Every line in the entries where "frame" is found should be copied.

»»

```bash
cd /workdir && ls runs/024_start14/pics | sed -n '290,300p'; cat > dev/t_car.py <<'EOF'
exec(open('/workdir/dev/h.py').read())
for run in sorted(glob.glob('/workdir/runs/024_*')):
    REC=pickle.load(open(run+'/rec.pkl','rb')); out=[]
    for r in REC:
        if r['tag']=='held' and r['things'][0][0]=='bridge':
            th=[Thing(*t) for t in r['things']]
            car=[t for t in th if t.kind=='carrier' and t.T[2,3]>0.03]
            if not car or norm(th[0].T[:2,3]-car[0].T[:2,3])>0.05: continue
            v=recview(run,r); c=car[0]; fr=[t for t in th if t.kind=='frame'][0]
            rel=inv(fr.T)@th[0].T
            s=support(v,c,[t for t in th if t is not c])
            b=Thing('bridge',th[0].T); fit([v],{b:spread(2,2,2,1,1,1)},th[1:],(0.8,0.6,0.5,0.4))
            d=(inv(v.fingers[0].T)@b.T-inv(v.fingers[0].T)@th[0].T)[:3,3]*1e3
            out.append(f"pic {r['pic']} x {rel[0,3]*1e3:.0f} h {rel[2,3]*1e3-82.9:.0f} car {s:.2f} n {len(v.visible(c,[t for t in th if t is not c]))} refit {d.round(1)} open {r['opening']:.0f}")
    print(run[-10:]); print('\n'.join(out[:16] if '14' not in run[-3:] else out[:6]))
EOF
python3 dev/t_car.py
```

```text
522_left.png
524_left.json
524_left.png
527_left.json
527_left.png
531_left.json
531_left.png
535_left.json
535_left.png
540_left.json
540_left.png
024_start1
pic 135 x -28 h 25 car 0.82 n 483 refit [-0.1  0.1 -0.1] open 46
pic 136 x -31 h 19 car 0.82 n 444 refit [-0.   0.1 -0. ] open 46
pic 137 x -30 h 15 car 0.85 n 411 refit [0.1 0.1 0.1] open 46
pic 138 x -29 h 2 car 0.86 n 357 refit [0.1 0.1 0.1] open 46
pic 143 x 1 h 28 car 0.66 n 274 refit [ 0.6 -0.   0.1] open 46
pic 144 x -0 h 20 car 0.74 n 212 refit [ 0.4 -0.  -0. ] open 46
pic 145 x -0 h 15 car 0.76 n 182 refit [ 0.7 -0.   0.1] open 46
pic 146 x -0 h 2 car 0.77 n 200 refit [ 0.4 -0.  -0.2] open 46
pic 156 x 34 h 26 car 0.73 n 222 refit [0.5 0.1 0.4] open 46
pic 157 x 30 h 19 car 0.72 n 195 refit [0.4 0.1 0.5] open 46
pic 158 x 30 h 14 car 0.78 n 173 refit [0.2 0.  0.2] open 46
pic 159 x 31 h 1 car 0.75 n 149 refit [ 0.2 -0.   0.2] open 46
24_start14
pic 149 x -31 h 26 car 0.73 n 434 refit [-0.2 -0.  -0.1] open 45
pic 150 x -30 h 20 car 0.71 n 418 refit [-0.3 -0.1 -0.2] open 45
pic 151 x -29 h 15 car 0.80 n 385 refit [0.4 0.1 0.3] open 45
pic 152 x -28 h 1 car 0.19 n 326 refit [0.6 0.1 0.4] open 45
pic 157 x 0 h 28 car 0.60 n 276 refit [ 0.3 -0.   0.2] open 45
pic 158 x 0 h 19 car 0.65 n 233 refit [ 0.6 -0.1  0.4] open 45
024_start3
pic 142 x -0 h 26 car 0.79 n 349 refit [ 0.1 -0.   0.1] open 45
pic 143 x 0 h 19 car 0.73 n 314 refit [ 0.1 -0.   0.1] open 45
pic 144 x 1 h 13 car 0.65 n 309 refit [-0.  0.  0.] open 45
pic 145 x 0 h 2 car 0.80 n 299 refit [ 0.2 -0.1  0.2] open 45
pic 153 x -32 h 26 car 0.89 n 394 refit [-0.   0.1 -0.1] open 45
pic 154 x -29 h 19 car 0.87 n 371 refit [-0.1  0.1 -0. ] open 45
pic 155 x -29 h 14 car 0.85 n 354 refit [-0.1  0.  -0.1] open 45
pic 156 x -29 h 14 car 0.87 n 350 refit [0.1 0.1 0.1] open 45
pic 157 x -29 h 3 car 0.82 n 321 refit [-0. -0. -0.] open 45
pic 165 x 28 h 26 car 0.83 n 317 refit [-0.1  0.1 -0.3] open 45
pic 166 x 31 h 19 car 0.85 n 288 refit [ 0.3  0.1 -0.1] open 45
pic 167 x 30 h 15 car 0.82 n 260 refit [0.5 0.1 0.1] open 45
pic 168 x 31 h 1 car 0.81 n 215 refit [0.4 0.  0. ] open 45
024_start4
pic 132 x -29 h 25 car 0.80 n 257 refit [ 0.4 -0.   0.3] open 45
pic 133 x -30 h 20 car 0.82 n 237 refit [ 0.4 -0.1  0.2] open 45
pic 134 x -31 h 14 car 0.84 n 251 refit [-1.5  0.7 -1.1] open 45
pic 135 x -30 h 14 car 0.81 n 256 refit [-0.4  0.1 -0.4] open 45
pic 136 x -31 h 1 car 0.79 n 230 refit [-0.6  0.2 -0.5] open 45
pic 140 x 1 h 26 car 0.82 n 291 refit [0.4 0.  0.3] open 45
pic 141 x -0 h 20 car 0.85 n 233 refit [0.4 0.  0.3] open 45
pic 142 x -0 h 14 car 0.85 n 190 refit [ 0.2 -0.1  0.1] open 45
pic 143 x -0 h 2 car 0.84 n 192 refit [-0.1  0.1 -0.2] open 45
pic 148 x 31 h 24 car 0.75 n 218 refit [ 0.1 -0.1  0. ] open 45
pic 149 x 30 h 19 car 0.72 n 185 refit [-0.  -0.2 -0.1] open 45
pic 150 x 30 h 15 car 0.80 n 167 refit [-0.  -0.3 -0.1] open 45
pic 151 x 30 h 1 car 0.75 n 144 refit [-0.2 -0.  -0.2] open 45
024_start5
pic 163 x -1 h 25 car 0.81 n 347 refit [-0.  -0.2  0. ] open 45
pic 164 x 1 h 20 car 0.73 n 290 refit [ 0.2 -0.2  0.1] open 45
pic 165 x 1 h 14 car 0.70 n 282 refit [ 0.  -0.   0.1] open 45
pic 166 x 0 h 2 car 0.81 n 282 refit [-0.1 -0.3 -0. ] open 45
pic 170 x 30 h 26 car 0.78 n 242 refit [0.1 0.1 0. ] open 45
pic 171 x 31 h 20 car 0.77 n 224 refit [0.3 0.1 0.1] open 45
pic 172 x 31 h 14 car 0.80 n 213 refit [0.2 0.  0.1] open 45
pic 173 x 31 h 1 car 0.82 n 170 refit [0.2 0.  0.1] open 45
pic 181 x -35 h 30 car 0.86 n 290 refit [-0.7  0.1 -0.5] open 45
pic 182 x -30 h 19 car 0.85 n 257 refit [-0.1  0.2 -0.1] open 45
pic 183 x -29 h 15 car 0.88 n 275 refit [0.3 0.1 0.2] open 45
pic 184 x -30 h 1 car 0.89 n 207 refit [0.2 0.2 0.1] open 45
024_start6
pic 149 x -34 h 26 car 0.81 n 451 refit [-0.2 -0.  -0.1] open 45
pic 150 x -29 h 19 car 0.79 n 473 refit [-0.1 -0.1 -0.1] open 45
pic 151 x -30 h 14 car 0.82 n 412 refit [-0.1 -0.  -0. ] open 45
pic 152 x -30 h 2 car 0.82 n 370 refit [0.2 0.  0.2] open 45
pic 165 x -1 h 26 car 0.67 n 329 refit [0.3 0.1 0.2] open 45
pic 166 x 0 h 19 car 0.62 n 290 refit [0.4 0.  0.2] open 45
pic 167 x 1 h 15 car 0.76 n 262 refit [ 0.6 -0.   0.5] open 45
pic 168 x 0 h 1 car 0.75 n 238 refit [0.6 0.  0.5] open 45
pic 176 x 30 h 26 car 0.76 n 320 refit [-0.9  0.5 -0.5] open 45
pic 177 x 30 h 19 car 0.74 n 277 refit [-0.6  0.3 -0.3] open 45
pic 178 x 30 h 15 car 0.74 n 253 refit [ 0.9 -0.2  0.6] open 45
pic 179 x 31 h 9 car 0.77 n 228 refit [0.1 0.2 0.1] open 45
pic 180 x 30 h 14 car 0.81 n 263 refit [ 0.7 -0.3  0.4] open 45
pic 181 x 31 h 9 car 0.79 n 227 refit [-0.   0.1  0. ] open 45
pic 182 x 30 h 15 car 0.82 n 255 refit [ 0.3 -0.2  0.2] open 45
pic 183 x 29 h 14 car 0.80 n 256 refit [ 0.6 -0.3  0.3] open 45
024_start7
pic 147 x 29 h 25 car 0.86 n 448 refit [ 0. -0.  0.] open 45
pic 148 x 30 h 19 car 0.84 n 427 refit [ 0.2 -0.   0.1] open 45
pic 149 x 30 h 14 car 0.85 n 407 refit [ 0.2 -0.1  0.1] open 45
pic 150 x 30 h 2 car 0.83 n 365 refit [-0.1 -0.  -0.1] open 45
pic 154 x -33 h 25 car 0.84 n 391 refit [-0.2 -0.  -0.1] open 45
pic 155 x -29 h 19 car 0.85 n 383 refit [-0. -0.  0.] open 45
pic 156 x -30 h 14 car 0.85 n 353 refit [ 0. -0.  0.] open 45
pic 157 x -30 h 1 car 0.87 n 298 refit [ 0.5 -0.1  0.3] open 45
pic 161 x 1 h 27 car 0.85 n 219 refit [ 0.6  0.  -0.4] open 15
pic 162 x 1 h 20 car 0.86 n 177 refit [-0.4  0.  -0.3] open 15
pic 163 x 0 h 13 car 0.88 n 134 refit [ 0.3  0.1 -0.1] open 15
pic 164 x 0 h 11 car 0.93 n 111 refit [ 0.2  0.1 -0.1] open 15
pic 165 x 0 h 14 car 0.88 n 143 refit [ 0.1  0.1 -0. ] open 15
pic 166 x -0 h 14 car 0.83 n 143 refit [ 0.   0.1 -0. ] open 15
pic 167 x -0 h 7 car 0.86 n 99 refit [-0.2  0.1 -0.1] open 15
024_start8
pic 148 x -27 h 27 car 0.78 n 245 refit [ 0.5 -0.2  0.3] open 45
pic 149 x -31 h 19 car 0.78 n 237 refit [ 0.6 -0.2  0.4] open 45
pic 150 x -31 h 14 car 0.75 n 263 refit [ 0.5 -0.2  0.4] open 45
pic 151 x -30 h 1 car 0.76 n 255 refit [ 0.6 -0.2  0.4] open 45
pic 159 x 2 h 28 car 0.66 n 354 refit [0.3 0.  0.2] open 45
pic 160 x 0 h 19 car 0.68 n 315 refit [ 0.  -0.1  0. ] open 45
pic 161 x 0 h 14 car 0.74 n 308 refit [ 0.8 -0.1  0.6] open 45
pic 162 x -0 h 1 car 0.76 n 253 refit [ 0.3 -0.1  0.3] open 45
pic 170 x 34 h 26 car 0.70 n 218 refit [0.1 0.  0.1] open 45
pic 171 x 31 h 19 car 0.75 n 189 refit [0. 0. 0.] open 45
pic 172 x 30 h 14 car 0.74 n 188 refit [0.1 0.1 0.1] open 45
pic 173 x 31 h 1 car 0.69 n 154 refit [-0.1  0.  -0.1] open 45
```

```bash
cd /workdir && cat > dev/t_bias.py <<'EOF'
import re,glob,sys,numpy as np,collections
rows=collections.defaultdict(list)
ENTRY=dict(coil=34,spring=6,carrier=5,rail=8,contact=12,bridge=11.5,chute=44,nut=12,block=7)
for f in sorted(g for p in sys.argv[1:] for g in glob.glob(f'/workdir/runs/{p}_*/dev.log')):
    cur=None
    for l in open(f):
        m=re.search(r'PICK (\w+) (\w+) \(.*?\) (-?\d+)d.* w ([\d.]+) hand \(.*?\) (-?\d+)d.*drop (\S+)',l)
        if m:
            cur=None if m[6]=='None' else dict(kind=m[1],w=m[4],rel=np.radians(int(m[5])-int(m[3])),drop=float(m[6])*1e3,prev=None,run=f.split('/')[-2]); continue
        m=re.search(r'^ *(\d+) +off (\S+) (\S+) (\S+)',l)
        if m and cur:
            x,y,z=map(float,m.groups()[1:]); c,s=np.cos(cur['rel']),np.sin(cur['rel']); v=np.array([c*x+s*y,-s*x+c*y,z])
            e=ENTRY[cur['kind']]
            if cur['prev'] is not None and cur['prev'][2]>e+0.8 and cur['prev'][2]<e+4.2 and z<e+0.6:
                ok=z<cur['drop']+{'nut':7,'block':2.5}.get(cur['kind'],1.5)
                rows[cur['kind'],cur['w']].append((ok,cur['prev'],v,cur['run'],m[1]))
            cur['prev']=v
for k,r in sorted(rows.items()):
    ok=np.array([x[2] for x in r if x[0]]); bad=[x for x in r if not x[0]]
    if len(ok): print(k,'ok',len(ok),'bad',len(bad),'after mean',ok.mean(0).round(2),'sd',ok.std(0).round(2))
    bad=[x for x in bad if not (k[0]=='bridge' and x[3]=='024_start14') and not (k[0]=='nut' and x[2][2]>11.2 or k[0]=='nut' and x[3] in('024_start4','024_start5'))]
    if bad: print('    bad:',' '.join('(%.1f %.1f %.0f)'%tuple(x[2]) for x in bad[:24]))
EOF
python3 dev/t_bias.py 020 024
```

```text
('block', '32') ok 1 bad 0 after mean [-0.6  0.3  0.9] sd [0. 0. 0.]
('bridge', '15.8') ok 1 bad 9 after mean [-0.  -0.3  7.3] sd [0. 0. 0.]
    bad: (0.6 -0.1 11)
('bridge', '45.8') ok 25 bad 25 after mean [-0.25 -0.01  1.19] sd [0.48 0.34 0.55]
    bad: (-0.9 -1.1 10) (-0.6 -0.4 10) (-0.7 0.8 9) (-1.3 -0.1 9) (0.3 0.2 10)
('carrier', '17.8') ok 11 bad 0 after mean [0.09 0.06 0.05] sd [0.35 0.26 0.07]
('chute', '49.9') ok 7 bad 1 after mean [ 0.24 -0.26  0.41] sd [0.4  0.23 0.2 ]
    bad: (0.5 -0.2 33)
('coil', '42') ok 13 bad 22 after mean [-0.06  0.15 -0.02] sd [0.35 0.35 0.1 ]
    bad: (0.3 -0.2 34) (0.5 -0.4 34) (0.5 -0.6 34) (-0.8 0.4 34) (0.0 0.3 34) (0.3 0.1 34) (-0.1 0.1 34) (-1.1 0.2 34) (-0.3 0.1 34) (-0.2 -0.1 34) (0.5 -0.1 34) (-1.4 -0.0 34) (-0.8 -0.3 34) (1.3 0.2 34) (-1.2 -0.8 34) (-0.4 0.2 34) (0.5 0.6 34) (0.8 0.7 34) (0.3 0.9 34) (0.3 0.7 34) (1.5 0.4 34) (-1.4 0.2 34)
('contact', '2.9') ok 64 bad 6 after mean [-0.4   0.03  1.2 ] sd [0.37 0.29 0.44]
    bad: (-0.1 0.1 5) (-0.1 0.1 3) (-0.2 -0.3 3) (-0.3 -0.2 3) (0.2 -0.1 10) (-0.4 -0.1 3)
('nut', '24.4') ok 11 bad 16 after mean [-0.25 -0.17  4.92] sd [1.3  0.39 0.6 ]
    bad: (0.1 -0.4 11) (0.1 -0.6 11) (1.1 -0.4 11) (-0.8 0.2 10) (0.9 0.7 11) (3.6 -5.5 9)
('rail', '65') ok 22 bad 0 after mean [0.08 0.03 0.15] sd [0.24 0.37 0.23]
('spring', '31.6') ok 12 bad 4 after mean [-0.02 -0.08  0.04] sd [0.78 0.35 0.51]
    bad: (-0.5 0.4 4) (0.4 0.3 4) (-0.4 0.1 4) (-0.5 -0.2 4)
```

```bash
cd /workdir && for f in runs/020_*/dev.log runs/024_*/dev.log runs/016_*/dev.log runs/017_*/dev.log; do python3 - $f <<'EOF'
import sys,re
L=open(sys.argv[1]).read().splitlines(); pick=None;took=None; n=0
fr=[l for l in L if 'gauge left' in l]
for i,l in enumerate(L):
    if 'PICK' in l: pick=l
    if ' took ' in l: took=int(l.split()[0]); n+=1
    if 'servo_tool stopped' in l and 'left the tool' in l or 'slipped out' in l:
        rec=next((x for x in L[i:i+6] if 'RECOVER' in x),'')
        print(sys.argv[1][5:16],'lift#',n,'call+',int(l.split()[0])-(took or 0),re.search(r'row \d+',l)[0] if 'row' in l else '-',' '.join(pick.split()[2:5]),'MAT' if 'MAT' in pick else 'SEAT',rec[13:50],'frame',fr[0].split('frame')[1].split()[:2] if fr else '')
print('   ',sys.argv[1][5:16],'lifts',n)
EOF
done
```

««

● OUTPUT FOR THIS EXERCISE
            v=recview(run,r); c=car[0]; fr=[t for t in th if t.kind=='frame'][0]
        print(sys.argv[1][5:16],'lift#',n,'call+',int(l.split()[0])-(took or 0),re.search(r'row \d+',l)[0] if 'row' in l else '-',' '.join(pick.split()[2:5]),'MAT' if 'MAT' in pick else 'SEAT',rec[13:50],'frame',fr[0].split('frame')[1].split()[:2] if fr else '')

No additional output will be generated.